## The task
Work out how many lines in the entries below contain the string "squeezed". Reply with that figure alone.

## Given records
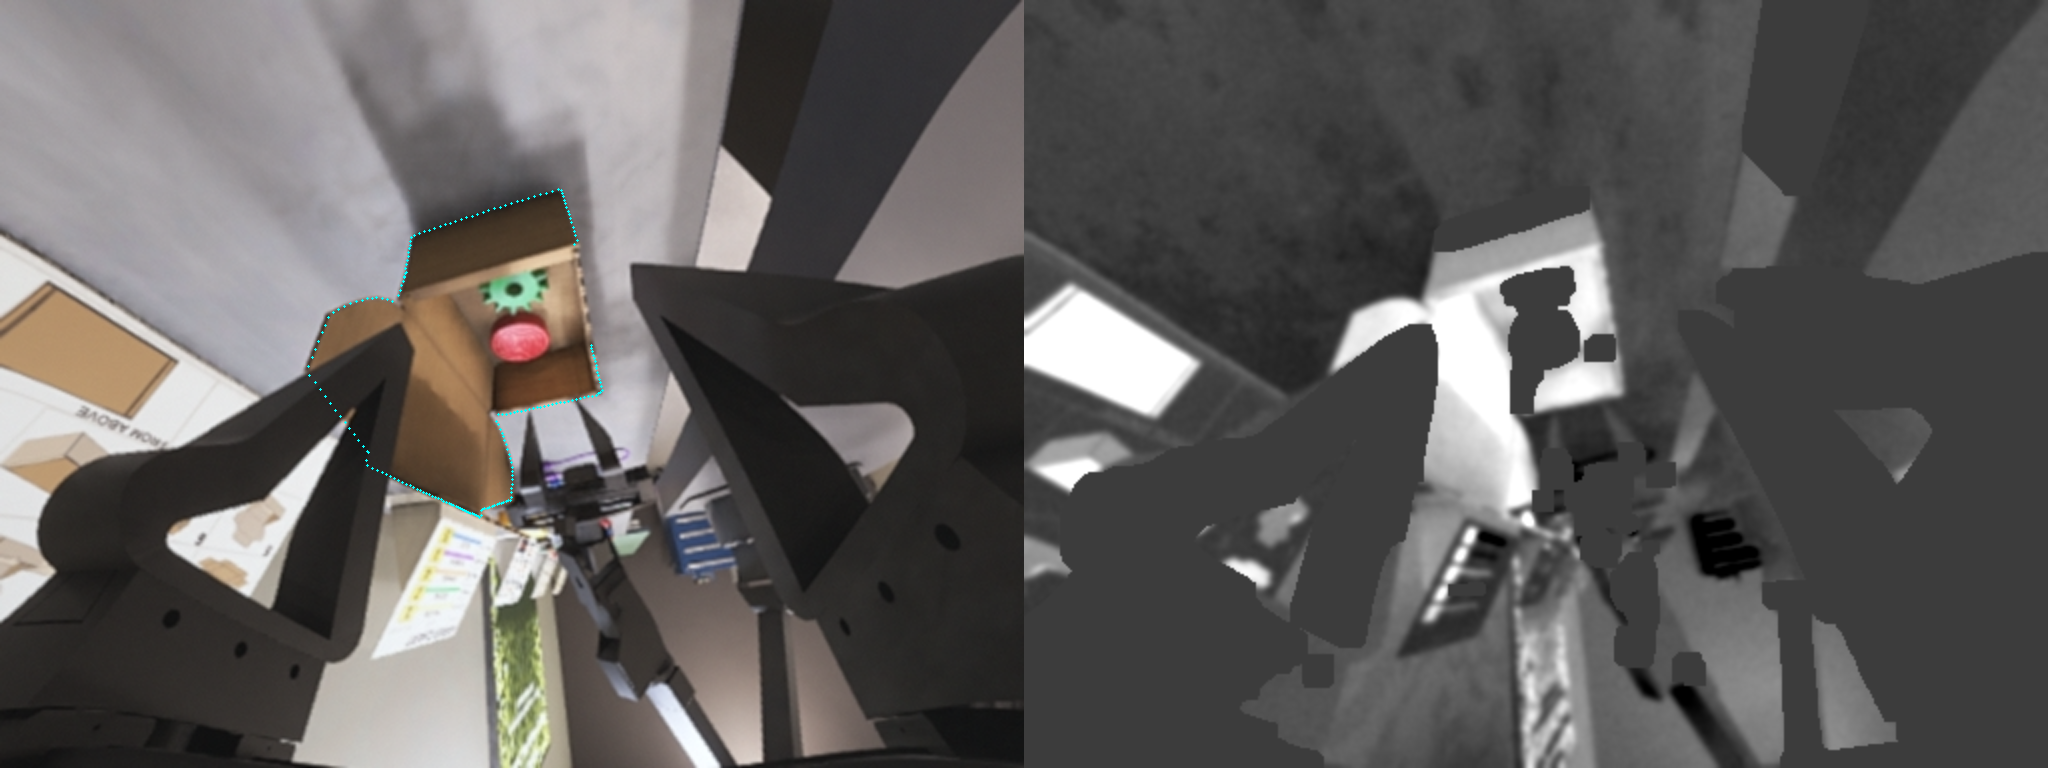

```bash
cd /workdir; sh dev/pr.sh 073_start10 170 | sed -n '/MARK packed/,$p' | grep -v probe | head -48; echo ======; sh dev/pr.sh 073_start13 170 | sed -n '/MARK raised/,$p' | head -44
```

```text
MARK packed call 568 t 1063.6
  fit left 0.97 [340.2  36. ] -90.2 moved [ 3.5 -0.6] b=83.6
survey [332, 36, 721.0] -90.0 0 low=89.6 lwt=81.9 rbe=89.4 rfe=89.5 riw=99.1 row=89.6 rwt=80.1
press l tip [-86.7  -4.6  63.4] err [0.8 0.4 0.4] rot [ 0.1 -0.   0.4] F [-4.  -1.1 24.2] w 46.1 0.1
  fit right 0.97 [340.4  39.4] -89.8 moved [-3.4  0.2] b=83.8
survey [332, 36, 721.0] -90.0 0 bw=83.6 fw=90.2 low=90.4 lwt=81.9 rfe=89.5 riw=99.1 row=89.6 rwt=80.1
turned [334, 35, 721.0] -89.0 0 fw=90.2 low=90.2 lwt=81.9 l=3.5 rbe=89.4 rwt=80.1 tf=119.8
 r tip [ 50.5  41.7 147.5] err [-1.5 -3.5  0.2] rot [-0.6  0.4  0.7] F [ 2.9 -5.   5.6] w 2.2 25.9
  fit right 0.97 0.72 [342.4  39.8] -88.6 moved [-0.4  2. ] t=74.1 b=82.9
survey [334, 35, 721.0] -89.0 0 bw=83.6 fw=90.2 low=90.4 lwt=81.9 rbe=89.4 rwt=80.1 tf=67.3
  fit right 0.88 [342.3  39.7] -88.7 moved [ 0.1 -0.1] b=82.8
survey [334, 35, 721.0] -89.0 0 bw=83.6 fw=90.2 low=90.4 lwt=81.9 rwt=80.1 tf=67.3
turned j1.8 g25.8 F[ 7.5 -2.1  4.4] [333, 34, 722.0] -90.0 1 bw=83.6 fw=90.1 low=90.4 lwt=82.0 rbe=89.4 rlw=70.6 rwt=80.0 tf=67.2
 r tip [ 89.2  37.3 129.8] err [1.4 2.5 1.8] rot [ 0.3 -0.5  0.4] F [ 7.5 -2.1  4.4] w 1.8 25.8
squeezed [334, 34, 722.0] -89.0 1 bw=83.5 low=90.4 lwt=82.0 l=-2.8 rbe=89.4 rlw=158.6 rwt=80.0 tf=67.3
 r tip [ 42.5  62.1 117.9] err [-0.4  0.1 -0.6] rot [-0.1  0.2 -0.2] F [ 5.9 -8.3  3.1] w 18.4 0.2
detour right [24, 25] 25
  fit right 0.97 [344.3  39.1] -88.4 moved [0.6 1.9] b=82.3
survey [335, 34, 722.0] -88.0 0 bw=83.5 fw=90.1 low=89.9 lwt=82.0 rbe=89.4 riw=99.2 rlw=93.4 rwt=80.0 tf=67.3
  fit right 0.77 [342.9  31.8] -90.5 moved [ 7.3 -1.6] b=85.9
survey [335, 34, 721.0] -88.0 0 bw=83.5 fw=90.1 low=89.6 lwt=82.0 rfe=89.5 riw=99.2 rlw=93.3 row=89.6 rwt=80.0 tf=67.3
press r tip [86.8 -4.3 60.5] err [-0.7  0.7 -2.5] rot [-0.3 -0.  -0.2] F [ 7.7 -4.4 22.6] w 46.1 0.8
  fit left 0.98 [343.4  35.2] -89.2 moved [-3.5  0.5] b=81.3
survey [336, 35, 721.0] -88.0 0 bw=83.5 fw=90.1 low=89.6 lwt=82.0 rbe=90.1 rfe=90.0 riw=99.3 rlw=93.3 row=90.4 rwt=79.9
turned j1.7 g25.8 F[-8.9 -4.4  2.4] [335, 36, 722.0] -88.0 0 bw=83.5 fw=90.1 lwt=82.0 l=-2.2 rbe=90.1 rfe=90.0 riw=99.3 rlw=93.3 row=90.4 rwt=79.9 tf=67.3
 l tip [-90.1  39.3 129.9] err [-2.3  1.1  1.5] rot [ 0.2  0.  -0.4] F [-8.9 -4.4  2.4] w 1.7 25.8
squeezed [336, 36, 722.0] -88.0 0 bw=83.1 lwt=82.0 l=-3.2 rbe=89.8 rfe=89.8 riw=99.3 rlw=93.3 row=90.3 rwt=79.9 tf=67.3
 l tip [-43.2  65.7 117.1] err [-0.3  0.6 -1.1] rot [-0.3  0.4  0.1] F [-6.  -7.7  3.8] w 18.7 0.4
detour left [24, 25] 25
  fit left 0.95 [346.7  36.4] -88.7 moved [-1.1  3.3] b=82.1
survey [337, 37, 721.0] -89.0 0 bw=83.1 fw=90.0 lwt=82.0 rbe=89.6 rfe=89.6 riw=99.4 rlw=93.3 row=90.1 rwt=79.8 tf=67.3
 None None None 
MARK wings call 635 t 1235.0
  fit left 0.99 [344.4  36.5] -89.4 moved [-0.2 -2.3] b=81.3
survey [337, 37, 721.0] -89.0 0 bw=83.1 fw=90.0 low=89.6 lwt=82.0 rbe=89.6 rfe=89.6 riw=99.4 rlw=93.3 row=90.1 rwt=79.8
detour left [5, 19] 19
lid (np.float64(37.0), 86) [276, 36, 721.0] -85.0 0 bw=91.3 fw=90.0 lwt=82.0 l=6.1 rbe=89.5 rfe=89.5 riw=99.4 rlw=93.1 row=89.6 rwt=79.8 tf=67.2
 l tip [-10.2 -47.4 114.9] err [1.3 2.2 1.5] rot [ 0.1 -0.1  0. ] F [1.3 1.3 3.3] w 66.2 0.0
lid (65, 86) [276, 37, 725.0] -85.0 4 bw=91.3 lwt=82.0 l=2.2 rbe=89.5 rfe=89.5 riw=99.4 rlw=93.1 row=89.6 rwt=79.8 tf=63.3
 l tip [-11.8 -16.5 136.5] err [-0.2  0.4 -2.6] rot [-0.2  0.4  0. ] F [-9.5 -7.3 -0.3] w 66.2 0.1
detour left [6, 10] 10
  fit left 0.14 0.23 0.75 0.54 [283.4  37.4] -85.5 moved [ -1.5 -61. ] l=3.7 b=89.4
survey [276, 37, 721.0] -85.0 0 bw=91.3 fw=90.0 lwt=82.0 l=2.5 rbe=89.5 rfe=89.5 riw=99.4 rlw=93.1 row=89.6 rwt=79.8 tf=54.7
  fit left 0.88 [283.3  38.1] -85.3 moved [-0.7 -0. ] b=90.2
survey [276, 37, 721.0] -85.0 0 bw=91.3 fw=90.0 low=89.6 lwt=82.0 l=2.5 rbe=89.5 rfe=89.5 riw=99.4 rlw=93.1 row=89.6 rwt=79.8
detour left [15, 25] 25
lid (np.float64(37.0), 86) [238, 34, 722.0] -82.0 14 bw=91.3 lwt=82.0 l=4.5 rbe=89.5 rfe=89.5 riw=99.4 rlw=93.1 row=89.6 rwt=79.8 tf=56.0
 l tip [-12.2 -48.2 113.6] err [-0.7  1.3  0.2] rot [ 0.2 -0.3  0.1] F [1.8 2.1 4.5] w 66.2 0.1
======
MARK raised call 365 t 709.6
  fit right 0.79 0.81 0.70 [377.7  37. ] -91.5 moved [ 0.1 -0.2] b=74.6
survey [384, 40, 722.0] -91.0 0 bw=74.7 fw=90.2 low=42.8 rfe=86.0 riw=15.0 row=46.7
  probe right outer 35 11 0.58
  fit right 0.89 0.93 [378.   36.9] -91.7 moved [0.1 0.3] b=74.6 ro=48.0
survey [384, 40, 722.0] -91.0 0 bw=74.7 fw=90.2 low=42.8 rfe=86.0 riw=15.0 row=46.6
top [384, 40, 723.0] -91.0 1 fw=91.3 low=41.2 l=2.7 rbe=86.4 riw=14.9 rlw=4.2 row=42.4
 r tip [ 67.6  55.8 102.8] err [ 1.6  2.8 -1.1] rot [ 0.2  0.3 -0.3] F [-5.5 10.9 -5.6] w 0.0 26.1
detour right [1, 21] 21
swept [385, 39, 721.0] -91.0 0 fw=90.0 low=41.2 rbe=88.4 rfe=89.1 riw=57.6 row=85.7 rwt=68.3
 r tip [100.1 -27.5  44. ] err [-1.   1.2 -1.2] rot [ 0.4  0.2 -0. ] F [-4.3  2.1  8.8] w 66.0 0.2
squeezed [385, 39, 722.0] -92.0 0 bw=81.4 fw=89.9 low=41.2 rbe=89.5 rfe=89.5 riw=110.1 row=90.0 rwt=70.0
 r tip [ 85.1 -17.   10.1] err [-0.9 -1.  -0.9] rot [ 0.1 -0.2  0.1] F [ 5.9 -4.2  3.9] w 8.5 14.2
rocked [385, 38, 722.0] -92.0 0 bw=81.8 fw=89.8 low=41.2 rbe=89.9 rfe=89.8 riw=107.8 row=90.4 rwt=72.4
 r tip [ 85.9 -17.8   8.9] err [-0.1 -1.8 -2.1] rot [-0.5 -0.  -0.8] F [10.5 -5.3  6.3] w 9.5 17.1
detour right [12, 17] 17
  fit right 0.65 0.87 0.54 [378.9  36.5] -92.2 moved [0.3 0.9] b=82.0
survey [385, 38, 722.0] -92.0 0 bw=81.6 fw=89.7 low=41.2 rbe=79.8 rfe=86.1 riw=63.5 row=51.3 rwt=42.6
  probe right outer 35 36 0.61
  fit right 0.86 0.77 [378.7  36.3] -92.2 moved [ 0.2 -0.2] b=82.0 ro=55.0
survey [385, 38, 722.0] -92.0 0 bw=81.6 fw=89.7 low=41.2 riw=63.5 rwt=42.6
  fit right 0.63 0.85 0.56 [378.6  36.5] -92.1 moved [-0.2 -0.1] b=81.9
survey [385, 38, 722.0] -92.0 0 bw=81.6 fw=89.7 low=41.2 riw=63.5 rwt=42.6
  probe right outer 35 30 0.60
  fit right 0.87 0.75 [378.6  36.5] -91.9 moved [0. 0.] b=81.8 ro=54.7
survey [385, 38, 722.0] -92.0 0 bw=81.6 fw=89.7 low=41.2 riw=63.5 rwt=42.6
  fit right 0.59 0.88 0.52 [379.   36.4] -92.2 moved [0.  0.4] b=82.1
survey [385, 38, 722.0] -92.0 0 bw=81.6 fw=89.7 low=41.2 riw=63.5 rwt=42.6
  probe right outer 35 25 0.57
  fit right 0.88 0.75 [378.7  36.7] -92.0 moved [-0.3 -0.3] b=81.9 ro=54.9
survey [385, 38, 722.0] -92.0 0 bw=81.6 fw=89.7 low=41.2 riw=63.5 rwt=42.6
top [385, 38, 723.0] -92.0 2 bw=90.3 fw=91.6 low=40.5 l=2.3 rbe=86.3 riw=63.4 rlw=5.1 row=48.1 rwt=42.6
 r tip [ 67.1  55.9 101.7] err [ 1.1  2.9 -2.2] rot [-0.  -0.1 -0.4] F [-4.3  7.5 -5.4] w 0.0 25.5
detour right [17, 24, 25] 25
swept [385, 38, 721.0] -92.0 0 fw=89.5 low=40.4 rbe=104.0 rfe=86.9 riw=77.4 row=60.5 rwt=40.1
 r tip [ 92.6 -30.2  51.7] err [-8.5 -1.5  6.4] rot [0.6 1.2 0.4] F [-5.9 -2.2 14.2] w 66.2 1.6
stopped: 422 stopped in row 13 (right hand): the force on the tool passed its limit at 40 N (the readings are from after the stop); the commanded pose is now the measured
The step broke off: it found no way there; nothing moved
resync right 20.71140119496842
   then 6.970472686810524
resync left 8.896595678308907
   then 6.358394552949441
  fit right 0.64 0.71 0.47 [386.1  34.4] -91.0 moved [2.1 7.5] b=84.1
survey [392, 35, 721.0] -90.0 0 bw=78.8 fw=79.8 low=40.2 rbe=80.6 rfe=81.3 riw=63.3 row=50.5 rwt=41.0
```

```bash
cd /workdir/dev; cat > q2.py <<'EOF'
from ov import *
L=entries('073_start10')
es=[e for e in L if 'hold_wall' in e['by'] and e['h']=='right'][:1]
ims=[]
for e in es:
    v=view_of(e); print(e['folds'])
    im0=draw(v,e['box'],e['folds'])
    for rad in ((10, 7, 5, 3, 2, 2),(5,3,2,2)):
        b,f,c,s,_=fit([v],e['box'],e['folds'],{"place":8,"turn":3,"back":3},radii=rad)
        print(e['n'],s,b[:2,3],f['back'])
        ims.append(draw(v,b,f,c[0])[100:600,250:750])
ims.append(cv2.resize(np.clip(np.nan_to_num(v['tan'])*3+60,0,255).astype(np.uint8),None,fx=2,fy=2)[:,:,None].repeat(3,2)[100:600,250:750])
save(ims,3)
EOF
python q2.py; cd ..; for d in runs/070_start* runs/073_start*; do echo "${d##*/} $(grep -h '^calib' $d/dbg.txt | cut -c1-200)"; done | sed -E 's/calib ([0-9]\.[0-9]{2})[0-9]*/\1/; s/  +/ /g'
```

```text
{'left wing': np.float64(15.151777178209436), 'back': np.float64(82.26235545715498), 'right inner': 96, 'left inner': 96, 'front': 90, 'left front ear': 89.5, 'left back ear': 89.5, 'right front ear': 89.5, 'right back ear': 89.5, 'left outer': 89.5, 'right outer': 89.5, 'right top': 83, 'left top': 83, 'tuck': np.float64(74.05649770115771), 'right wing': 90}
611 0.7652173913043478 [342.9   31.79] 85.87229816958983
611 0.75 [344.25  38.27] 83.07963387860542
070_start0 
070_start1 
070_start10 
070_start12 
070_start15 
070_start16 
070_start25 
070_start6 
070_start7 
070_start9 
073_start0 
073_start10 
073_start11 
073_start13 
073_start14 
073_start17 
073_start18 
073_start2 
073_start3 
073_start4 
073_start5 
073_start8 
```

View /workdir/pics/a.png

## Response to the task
3